Patients with Benign Oral Pathology
A patient may present to the oral and maxillofacial surgeon with oral pathology that is actually very benign but is a considerable structural problem. There is a very complex embryological history to the facial region that is responsible for numerous and unusual forms of benign and malignant lesions of this region. The fact that teeth are present in this region alone adds to the complexity of the range of pathology that can present itself. Fortunately, most lesions are benign and will not be the source of the patient’s ultimate demise. However, some of these lesions can be very aggressive and occupy large areas of space within the facial bones.
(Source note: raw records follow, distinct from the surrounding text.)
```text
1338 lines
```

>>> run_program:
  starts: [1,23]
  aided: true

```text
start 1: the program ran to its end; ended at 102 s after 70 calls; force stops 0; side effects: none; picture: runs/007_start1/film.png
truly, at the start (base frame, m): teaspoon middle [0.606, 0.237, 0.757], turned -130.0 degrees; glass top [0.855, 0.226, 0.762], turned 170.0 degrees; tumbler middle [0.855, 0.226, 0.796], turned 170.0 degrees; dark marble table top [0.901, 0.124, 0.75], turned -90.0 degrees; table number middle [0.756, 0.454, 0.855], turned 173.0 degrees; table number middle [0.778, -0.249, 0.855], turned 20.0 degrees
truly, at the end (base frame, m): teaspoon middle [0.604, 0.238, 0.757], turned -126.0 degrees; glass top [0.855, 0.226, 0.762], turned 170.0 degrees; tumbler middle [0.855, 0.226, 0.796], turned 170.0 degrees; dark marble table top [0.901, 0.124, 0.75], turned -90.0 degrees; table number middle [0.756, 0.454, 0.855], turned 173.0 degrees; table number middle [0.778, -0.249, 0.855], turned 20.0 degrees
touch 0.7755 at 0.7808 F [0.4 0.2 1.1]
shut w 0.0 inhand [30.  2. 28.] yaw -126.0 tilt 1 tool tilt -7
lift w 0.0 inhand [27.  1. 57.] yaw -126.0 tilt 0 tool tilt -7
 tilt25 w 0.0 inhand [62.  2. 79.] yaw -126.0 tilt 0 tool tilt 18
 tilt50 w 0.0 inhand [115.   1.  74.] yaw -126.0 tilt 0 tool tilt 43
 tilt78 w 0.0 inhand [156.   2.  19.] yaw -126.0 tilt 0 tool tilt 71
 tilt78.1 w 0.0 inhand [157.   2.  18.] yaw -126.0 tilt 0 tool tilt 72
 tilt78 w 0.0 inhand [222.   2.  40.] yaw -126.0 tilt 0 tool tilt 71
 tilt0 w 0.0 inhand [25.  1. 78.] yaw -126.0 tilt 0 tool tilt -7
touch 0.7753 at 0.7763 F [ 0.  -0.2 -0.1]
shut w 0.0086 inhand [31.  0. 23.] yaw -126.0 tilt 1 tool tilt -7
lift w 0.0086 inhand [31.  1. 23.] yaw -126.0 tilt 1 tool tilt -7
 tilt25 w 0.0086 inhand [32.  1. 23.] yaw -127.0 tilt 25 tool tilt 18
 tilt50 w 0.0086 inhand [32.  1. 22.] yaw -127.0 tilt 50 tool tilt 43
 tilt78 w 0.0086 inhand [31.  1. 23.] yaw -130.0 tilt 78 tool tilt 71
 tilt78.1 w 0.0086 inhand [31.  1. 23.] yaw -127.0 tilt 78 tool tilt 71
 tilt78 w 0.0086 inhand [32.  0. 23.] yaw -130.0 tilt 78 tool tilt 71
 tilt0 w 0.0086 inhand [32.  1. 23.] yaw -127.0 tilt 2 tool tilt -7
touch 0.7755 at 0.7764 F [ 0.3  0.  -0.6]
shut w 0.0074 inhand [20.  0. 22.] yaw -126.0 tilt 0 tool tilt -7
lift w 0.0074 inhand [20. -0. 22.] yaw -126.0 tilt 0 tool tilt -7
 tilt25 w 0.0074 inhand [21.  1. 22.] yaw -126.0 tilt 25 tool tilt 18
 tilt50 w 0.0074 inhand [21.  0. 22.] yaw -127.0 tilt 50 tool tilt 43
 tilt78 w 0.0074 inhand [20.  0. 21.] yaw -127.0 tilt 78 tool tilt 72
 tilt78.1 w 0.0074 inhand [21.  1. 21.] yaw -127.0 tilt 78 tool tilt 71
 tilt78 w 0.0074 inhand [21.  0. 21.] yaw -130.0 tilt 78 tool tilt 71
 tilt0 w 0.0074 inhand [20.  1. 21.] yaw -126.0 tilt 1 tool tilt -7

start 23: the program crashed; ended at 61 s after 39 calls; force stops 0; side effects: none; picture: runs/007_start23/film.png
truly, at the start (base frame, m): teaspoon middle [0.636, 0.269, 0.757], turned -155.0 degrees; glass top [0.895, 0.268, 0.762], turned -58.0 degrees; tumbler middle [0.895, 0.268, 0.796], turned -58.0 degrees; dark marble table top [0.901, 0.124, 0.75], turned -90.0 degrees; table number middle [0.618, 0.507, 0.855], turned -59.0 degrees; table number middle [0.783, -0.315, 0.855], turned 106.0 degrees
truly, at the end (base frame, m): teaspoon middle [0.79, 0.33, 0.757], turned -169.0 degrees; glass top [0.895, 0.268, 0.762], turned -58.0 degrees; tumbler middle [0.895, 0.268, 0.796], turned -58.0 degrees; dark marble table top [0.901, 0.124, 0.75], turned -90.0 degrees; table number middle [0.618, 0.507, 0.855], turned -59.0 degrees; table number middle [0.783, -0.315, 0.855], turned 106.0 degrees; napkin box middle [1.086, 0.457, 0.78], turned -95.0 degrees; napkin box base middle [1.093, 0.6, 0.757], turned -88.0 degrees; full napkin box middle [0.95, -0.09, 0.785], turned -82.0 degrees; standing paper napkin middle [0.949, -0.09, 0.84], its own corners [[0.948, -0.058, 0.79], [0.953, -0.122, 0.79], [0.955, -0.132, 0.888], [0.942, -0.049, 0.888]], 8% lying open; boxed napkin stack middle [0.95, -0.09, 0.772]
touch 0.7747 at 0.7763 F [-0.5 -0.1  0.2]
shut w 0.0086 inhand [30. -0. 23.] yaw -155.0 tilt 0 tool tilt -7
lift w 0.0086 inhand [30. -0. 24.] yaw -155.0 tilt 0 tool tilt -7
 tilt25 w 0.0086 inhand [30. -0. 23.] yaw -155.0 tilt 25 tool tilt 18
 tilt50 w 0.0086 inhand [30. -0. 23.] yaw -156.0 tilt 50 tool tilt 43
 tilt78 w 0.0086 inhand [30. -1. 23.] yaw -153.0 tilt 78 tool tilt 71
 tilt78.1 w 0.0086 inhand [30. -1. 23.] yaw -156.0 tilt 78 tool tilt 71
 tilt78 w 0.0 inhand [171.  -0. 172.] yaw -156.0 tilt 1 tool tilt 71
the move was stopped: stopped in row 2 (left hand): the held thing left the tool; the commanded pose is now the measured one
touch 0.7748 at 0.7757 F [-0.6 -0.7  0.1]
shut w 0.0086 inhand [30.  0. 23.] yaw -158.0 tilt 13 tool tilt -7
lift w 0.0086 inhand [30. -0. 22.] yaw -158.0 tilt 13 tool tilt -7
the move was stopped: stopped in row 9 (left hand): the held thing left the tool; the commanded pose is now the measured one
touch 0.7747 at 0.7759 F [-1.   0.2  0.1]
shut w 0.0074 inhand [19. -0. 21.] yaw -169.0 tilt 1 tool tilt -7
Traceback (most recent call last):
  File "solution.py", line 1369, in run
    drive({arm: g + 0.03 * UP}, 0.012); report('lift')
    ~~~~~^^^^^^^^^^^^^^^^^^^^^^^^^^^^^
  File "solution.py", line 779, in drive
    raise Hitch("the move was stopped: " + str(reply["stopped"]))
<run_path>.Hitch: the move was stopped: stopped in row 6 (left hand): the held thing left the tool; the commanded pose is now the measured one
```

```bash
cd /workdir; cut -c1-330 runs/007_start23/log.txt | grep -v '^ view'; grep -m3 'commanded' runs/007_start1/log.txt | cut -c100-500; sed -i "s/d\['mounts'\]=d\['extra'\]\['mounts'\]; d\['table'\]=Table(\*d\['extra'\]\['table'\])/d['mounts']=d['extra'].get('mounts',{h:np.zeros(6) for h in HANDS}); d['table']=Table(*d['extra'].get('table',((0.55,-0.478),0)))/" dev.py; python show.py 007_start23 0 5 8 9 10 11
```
This can make removal difficult without subsequent primary or secondary structural replacement. Unlike the cancer patient, however, it is not uncommon for these lesions to be treated in a single event after biopsy has confirmed a benign diagnosis. It is also possible in some cases to use banked bone, reconstruction plates and/or dental implants with local measures to get the job done. In the case of benign tumors of the facial bones, it is the job of your maxillofacial surgeon to engineer the best route to balancing an eradication of the disease with preserving and restoring normal structure and function. Your surgeon will present you with an architectural plan to treat your condition once he has a firm diagnosis.
While trauma patients can present with many of the same issues as the cancer patient (massive soft and hard tissue loss), more often than not, most of the parts are still available for the surgeon to use in the process of rebuilding their facial form and restoring normal function. A scrambled mess, yes; but totally missing, not usually. Furthermore, these patients are not recovering from radiation therapy. As you may have guessed, the trauma patient is truly the “humpty dumpty” for our specialty. For a more detailed account of the specific care of the “trauma patient” you should not hesitate to visit our section dedicated to this commonly acquired condition.
In summary, “maxillofacial reconstruction” often presents the maxillofacial surgeon with some of his most challenging problems. Numerous variables must be considered when treating this patient, ranging from supporting their psychological health to engineering a lasting structural fix that re-establishes the individual’s function and appearance.
The information listed above is the opinion of the doctors of Connecticut Maxillofacial Surgeons, L.L.C. and does not necessarily reflect the opinion of the specialty as a whole.